第32話 二人で転移しちゃうよ!

「ゲートポジショニングセット、特別寮前」


 目の前に突然現れた大きな鏡にれーちゃんがびっくりして固まっている。


 ── ふ、ふ、ふ、予想通りだねっ。このまま連れて行っちゃうよ! 


 れーちゃんの腕をつかむと、


「え、え、ちょっと? これ、どうなってるの?」


 パニクっているのをそのまま無視して、勢いをつけて鏡の中へ飛び込む。


「えーーー!」


 トンネルの中にれーちゃんの叫び声がこだましている。


 ── 面白いよ! 


 笑うのをがまんしてそのまま一気に駆け抜ける。



 ── ぽいっ。



「はい、無事到着っと。
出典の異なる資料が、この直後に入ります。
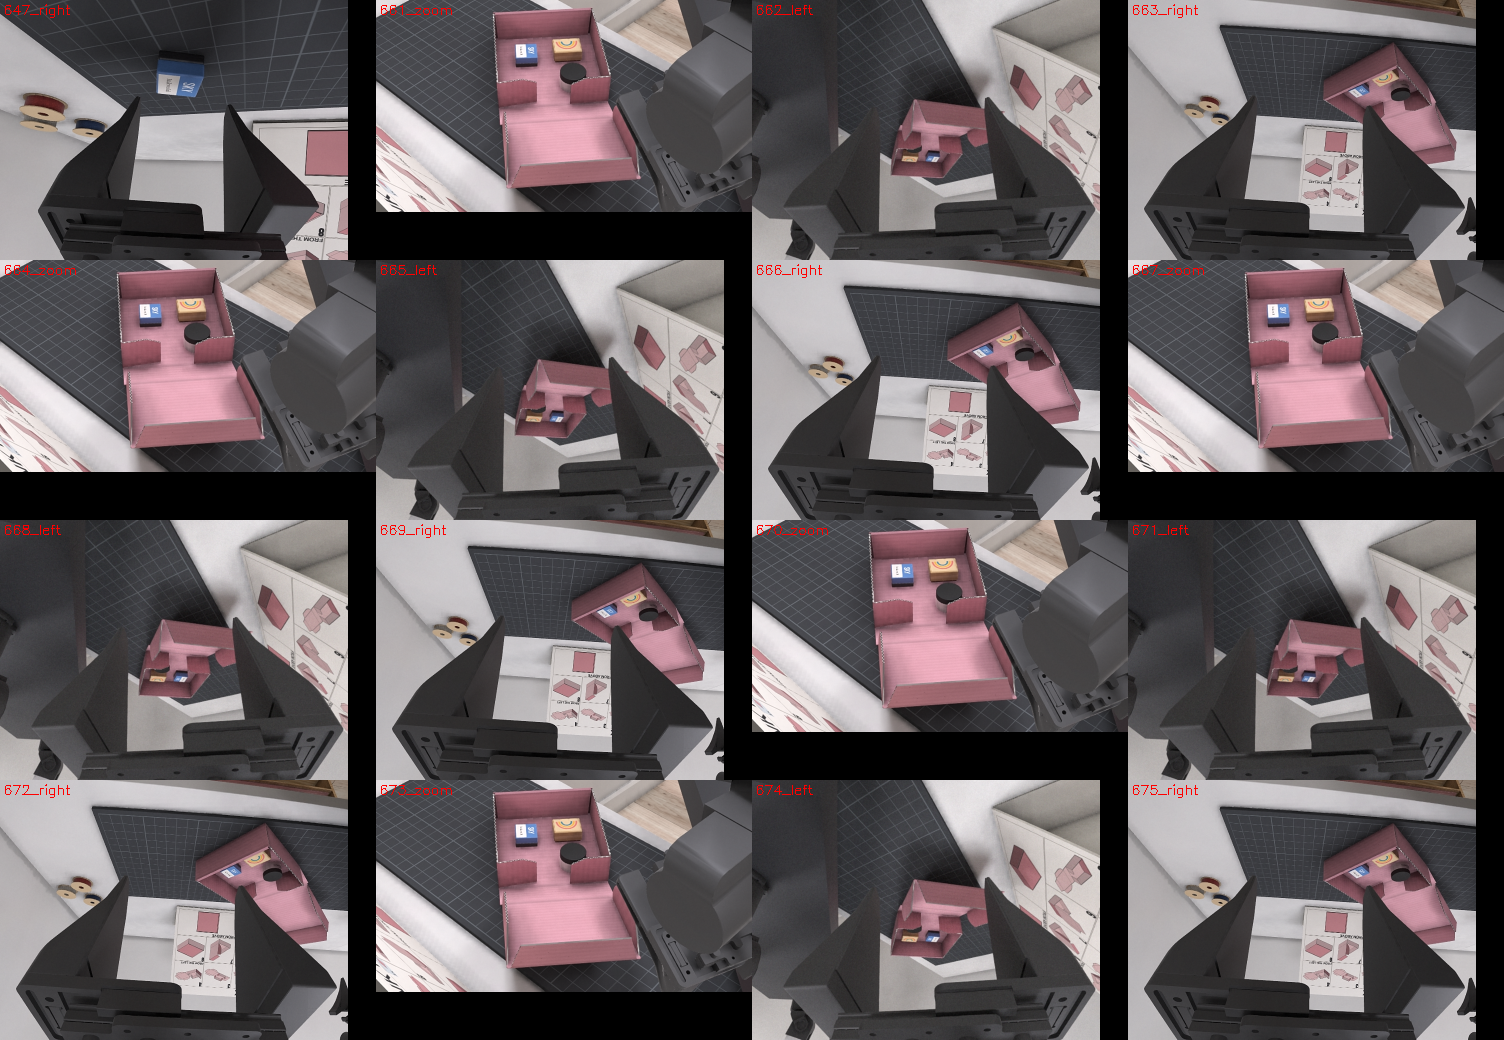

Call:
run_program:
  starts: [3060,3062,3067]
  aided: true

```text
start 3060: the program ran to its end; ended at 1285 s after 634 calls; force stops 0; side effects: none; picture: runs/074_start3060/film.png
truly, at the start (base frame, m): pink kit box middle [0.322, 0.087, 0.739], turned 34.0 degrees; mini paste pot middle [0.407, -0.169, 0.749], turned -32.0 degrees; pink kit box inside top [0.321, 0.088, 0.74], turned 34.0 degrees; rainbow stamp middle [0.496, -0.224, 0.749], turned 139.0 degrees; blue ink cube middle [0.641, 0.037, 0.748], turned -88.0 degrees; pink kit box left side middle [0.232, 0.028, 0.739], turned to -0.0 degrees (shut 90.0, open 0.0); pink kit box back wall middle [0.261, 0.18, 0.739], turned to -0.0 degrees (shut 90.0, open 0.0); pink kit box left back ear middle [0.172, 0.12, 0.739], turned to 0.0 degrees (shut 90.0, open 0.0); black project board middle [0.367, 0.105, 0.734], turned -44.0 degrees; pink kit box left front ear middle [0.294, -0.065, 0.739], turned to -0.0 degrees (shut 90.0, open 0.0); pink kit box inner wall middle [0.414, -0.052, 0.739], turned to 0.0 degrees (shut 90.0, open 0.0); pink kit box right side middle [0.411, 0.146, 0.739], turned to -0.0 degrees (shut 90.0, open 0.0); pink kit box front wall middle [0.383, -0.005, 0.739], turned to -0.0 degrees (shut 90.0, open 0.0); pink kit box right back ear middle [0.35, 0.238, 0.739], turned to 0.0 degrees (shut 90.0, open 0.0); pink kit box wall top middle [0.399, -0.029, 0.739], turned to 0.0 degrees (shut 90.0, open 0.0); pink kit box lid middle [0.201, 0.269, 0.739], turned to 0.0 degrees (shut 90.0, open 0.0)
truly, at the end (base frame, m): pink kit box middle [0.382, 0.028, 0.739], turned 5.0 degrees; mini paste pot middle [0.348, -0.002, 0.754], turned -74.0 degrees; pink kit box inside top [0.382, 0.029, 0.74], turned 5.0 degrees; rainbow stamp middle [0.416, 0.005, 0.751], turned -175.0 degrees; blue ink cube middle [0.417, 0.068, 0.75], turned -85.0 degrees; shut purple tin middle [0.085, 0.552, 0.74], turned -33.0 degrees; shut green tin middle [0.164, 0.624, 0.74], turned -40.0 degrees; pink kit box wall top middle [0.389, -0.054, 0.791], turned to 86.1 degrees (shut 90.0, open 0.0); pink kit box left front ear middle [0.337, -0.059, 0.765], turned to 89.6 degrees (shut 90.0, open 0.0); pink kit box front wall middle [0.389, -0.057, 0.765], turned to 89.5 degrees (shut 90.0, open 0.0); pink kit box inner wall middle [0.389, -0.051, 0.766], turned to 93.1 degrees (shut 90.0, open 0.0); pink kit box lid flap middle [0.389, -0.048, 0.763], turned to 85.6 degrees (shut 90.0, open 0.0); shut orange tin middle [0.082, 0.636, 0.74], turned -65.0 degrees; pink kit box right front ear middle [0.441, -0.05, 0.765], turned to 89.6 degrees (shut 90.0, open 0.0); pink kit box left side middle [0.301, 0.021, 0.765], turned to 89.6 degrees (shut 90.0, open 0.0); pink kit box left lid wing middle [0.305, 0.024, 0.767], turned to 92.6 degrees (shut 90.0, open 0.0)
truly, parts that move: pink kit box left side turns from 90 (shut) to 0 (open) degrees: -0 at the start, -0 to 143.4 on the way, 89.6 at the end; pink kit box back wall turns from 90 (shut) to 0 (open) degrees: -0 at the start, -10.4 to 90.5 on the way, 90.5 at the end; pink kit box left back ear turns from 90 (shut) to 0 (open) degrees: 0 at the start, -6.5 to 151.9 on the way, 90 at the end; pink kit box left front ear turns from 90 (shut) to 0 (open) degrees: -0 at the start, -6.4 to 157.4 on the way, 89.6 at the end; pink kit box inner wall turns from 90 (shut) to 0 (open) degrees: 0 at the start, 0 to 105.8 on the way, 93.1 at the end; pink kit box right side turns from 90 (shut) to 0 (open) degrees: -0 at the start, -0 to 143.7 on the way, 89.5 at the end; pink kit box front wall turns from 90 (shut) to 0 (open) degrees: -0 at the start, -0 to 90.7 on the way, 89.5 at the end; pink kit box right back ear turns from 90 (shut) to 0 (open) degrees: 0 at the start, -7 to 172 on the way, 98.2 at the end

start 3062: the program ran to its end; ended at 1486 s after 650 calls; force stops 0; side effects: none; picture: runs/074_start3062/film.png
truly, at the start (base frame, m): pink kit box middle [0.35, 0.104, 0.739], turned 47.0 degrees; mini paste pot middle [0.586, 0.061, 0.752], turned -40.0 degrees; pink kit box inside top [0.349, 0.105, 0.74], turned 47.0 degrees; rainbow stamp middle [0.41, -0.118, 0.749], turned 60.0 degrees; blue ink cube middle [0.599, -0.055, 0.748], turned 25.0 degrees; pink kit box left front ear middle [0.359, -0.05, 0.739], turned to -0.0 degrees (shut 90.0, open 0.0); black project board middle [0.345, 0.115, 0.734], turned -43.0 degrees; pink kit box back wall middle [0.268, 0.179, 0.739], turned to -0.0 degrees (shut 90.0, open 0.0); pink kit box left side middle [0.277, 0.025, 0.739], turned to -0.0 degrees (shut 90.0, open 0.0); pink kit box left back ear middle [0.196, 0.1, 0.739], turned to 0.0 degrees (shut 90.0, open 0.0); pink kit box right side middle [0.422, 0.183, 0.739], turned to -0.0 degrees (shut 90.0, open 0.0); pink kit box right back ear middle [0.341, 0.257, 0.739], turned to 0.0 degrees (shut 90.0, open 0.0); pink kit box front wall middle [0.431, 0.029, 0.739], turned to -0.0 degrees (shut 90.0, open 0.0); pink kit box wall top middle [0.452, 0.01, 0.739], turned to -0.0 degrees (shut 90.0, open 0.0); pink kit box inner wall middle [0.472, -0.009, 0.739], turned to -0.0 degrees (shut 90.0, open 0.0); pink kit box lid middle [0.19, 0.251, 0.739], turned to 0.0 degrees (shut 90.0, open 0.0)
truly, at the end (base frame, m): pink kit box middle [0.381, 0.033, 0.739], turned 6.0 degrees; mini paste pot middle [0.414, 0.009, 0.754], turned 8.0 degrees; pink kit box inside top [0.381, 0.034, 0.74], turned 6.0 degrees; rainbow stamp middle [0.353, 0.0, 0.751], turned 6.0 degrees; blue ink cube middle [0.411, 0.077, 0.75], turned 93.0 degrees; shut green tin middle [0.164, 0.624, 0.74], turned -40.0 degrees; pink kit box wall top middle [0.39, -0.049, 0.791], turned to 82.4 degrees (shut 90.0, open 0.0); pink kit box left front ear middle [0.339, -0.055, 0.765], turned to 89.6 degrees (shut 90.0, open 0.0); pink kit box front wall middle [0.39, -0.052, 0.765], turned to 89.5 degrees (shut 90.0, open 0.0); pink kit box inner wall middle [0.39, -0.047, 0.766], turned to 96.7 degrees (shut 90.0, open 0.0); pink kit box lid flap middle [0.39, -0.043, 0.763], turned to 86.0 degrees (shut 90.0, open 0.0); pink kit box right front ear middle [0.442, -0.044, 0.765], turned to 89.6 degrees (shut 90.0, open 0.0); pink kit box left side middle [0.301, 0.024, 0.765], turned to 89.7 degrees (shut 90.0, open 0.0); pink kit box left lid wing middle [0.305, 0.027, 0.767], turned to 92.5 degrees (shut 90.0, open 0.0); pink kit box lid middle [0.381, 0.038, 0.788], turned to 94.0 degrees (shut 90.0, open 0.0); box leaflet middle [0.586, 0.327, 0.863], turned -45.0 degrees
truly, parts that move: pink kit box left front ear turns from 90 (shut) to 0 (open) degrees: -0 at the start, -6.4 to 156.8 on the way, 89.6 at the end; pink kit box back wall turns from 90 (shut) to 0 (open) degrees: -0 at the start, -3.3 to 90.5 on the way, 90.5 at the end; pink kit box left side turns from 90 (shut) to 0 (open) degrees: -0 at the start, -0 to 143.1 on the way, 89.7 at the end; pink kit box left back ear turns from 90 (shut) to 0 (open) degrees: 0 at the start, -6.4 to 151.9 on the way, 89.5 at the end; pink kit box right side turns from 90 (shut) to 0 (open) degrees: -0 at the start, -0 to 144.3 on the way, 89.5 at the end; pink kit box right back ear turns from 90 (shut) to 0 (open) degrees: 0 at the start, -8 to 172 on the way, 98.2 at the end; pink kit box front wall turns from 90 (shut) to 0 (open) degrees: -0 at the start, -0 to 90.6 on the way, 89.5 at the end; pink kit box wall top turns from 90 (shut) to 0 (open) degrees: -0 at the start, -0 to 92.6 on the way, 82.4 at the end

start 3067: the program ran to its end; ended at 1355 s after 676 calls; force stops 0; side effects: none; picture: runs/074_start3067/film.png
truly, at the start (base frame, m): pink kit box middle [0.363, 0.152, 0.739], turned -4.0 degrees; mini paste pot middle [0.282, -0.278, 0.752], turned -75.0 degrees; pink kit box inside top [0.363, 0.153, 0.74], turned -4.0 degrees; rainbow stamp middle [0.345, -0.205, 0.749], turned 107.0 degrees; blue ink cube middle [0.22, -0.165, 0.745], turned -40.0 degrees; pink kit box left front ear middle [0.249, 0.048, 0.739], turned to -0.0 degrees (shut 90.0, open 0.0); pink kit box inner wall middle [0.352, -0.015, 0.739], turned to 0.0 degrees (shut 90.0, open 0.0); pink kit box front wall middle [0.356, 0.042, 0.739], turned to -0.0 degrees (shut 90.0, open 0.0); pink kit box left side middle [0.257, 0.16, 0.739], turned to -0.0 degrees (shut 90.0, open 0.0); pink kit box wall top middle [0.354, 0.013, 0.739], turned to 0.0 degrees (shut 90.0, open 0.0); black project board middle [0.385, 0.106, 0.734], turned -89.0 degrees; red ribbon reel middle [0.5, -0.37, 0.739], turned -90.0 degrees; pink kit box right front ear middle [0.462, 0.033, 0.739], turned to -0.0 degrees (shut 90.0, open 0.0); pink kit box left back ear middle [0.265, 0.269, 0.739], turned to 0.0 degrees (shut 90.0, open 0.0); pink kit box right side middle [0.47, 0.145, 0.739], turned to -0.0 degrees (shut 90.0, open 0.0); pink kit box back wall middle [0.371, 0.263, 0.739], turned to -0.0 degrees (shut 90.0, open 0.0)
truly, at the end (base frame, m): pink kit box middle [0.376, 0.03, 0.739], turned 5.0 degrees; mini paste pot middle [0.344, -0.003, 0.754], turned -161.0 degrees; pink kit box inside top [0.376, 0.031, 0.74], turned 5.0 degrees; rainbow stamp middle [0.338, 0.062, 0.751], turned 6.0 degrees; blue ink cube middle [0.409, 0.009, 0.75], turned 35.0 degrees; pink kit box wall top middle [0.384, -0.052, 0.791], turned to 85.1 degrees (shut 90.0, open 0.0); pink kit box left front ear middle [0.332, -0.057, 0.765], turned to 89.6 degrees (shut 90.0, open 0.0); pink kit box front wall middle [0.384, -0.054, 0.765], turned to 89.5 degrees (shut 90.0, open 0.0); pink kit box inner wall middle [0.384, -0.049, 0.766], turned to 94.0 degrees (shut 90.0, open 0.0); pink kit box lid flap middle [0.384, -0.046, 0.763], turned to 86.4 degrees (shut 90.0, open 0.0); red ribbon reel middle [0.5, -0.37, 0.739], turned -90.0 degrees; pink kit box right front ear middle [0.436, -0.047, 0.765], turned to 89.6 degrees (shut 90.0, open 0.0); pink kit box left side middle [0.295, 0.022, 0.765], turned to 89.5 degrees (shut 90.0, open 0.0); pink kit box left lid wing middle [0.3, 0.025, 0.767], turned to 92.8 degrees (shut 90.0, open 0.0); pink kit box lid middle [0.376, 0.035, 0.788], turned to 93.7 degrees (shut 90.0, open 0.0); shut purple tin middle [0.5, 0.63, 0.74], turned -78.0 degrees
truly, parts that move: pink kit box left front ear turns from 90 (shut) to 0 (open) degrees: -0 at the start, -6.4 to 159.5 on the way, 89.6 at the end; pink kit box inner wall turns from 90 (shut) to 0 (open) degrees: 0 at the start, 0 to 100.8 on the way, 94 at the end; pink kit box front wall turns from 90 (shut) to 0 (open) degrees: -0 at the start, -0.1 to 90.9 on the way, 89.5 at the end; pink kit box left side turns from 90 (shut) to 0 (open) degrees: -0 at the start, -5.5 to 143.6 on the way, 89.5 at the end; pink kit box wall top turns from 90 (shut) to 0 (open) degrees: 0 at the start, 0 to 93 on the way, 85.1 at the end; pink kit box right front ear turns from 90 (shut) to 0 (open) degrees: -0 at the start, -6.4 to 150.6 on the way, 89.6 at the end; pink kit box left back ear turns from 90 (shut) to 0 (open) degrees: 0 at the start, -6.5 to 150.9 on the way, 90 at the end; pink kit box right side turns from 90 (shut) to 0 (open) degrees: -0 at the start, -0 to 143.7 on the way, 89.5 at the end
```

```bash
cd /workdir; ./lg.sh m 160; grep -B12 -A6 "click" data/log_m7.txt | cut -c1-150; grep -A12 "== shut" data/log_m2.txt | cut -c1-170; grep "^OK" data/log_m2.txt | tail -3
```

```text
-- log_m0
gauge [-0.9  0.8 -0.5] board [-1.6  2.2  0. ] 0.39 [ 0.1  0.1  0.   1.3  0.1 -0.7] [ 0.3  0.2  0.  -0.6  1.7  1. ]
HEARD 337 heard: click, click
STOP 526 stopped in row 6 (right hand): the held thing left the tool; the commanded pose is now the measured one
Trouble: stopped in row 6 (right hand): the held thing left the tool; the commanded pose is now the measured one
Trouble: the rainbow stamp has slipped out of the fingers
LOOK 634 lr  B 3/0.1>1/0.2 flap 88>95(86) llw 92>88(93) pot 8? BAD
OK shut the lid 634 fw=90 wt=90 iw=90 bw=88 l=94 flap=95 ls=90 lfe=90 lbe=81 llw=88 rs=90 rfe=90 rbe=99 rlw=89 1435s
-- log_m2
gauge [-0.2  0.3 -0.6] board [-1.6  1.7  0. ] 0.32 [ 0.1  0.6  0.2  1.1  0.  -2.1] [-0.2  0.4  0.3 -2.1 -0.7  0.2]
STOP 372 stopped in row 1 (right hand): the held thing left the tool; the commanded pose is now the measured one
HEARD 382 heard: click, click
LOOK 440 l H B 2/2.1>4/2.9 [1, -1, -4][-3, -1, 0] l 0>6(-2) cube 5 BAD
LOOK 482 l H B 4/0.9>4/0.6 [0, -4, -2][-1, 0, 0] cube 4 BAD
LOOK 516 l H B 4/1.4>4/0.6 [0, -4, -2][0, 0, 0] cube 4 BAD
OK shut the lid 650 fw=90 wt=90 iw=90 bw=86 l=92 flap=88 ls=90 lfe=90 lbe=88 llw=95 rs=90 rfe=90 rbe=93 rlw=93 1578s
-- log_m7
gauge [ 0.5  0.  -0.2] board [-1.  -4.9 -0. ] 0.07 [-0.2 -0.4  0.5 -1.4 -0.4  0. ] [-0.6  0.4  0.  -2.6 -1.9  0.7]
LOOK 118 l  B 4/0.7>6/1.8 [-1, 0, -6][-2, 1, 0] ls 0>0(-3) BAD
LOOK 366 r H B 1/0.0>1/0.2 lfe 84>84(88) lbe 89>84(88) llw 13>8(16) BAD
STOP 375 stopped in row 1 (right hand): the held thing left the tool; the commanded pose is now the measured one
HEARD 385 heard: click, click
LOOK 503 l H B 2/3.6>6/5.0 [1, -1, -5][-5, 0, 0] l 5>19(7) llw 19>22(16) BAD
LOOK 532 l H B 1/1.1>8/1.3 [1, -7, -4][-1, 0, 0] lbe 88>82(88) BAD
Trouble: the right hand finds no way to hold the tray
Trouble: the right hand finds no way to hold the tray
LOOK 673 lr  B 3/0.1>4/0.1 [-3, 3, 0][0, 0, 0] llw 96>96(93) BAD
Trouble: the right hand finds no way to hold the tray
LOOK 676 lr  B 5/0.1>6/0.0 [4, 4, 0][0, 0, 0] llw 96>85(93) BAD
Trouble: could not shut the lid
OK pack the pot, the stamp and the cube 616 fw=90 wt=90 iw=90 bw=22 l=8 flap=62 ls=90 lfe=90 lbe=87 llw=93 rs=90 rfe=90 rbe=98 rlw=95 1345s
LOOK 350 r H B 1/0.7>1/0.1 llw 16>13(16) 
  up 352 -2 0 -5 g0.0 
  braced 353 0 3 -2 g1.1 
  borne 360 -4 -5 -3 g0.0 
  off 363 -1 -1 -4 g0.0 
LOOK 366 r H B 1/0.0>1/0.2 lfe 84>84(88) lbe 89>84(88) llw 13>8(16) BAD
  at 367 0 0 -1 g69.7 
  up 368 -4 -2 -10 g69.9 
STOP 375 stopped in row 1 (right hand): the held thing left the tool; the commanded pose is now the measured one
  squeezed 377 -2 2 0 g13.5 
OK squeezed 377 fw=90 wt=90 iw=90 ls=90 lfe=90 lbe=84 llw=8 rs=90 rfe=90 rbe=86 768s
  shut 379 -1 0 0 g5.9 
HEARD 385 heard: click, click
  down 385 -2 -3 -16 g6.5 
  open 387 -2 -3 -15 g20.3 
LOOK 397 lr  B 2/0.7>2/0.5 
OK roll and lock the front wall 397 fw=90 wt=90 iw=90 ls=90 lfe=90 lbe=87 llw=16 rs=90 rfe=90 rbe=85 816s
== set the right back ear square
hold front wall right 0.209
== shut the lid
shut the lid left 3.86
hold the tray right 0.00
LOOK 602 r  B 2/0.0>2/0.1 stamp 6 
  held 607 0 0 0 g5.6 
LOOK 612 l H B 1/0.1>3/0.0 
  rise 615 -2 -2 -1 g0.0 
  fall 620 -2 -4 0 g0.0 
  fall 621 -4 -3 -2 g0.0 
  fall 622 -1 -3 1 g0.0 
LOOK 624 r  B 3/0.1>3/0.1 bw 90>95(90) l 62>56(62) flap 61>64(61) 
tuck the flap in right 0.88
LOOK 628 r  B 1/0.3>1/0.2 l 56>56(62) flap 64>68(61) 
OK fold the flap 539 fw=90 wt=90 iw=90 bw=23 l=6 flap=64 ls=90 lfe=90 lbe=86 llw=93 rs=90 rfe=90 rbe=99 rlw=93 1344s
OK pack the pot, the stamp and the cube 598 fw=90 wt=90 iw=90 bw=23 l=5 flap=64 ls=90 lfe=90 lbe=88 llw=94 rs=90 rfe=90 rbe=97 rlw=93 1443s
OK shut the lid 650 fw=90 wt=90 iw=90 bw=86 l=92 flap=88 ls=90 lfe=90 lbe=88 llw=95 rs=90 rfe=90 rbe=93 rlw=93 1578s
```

おっと、忘れずに消さないとね。ディメンションズゲート、クローズド」


 鏡を消すと、れーちゃんの絶叫がこだました。


「ここ、どこーーーーーー!?」


 想像していたので耳を塞いでやりすごしてから、


「ふ、ふ、ふ。ここはね、なんと! 異世界だよ!」


 胸を張って言うと、れーちゃんがガシッとあたしの腕をつかんで、


「ちょっと、どうなってるの? わたしたち転移したってこと? え? 何、いきなりファンタジーの世界? え? えーっ?」


 ── ……あー、かなりパニクってるねー。よし、とりあえず。


「れーちゃん落ち着いて。とりあえず深呼吸しようか、はい、大きく吸ってーー、はい、吐いてーー」


 何度か深呼吸してれーちゃんが落ち着いたところで、


「えっへん。ここはね、ワールドエンドミスティアカデミーっていう異世界にある学園なんだ。なんと、ソフィーちゃんはここにいる生きて動いてる本物のうさぎのお人形なんだよ!」

「え? ワールドエンドミスティアカデミー? うさぎの人形?……それってもしかして……まさかね?」

「ん? れーちゃん、何か知ってるの?」

「うーん。まさかそんなことあるわけないし……ハッ、でも異世界転移しちゃってるんだよね!? だったら……」


 れーちゃんが何かぶつぶつ言ってる間に、ガチャリと音がして特別寮の扉が開いた。ヒョコッと顔を出したのはソフィーちゃんだ。


 ── んー、相変わらずかっわいーっ!


「あ、やっぱりしーちゃんだ。いらっしゃい、しーちゃん。それからあなたがれーちゃんね? はじめまして、ソフィーです」


 そう言ってソフィーちゃんがペコリとれーちゃんにお辞儀をした。れーちゃんはソフィーちゃんをじーっと見ていたけれど、慌てて同じように頭を下げる。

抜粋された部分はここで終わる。